What I'm going to do now is drill down on a specific study that was recently published, looking at the experience treating acute VTE either with dabigatran or with low-molecular-weight heparin as a bridge to warfarin [Dr Goldhaber is a coauthor].[1] This study did a meta-analysis of the RE-COVER I study[2] and the RE-COVER II study,[3] comprising about 5000 patients with acute DVT or acute PE. What was found is that the bleeding complication rate with dabigatran of any bleeding was about 40% lower than that with low-molecular-weight heparin as a bridge to warfarin.

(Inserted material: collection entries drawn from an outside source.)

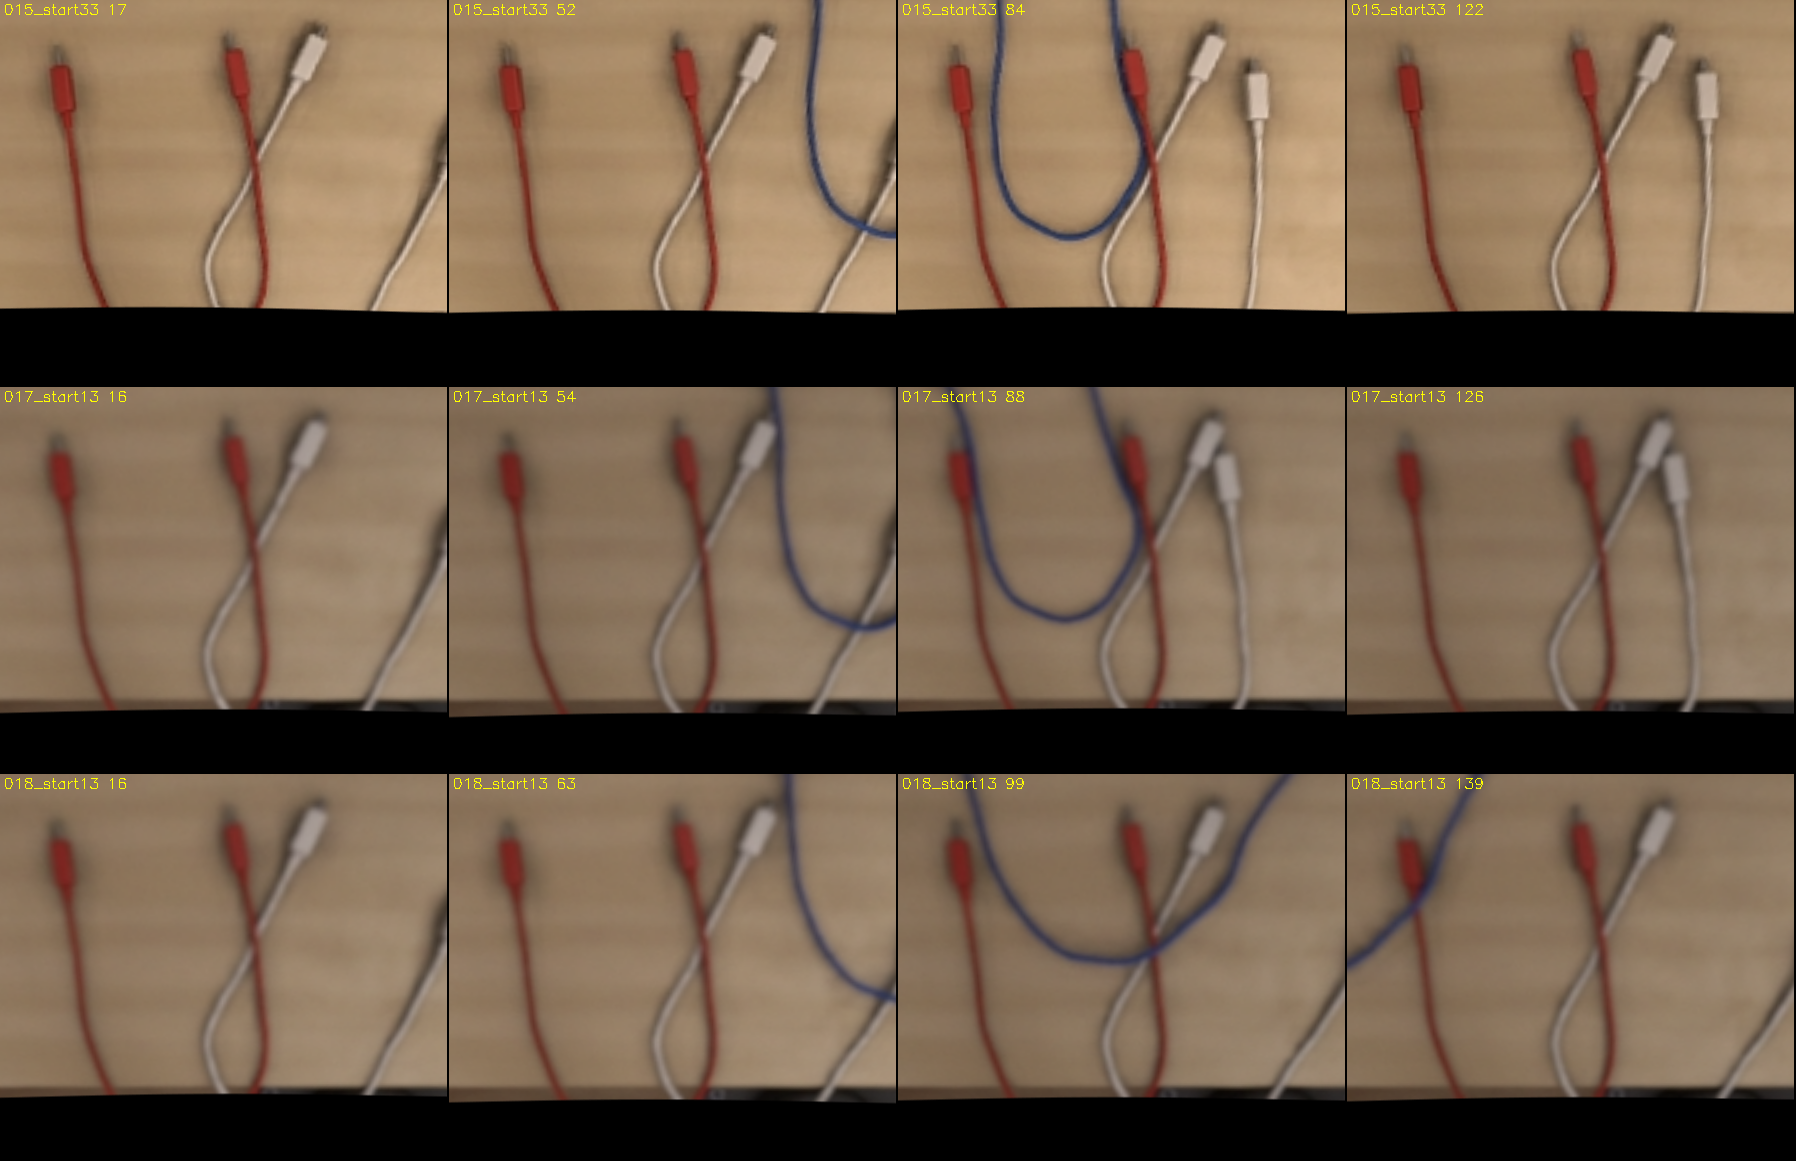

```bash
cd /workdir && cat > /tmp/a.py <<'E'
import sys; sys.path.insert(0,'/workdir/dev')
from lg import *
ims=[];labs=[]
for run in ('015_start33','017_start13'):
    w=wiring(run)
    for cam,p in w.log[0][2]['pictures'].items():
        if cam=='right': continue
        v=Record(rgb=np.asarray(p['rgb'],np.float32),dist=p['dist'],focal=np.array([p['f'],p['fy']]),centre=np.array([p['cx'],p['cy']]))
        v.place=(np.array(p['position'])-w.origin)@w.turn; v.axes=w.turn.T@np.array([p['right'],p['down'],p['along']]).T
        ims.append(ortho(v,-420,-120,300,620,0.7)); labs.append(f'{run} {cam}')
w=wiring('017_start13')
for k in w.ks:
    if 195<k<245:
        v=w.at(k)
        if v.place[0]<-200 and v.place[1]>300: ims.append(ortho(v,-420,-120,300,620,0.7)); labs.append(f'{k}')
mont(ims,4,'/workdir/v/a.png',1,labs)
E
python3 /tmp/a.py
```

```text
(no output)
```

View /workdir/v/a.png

In addition, there was a marked reduction in clinically relevant nonmajor bleeding events with dabigatran compared with warfarin. So, it turns out, in this specific trial of patients with acute venous thromboembolism, whether one looks at any bleeding or whether one looks at clinically relevant nonmajor bleeding, dabigatran had a much better safety profile than warfarin.

When one adds into the equation the added convenience of using a novel oral anticoagulant, which is given in fixed dose — where you don't have to worry about getting any laboratory coagulation values or any dose adjustment — dabigatran becomes an important option, just like the other novel oral anticoagulants, for treatment of acute DVT and pulmonary embolism. I think we could use these data to reassure our patients that the science and that the clinical trials supported a better safety profile for the novel oral anticoagulants than for warfarin — with respect to reduced bleeding with the novel oral anticoagulants — in the treatment of acute PE and acute DVT.

This is Dr Sam Goldhaber signing off for the Clot Blog.